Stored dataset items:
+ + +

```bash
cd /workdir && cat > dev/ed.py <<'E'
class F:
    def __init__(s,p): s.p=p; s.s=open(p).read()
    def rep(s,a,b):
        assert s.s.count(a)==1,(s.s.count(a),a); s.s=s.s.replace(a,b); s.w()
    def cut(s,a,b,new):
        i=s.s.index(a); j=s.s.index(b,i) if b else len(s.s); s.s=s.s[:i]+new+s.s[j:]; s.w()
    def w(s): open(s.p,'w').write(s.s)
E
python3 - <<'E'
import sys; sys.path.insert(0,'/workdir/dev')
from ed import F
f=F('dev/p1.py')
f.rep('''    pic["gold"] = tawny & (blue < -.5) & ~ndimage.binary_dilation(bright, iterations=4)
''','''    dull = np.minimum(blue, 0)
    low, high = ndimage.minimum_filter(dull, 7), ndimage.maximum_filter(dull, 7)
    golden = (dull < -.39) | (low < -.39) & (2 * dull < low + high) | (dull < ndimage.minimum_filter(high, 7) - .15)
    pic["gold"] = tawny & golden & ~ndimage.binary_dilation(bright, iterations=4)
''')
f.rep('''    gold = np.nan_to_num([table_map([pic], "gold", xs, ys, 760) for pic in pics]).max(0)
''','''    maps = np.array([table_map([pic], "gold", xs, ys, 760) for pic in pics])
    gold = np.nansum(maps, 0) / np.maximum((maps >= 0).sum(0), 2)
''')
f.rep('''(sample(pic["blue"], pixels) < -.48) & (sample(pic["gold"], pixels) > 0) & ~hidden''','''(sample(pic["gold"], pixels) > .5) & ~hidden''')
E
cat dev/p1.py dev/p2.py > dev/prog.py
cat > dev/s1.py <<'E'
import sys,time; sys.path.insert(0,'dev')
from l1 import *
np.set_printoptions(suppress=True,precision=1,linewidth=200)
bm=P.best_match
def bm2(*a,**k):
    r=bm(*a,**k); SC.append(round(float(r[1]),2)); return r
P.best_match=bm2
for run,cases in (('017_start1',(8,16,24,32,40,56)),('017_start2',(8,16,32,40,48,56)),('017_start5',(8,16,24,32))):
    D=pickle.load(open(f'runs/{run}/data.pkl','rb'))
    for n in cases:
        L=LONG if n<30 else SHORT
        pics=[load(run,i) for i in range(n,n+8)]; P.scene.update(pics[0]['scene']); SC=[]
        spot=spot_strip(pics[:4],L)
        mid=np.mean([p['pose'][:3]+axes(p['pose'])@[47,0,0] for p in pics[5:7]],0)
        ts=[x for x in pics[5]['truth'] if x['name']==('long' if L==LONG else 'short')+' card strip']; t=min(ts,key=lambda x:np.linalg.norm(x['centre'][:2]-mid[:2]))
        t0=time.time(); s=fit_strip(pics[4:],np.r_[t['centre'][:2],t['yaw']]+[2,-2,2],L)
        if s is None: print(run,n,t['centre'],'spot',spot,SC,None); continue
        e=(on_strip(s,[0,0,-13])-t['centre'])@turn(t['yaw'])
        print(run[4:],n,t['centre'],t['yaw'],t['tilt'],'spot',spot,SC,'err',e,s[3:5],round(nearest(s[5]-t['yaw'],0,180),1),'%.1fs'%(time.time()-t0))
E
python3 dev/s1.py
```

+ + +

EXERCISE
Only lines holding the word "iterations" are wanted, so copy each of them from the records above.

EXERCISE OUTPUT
f.rep('''    pic["gold"] = tawny & (blue < -.5) & ~ndimage.binary_dilation(bright, iterations=4)
    pic["gold"] = tawny & golden & ~ndimage.binary_dilation(bright, iterations=4)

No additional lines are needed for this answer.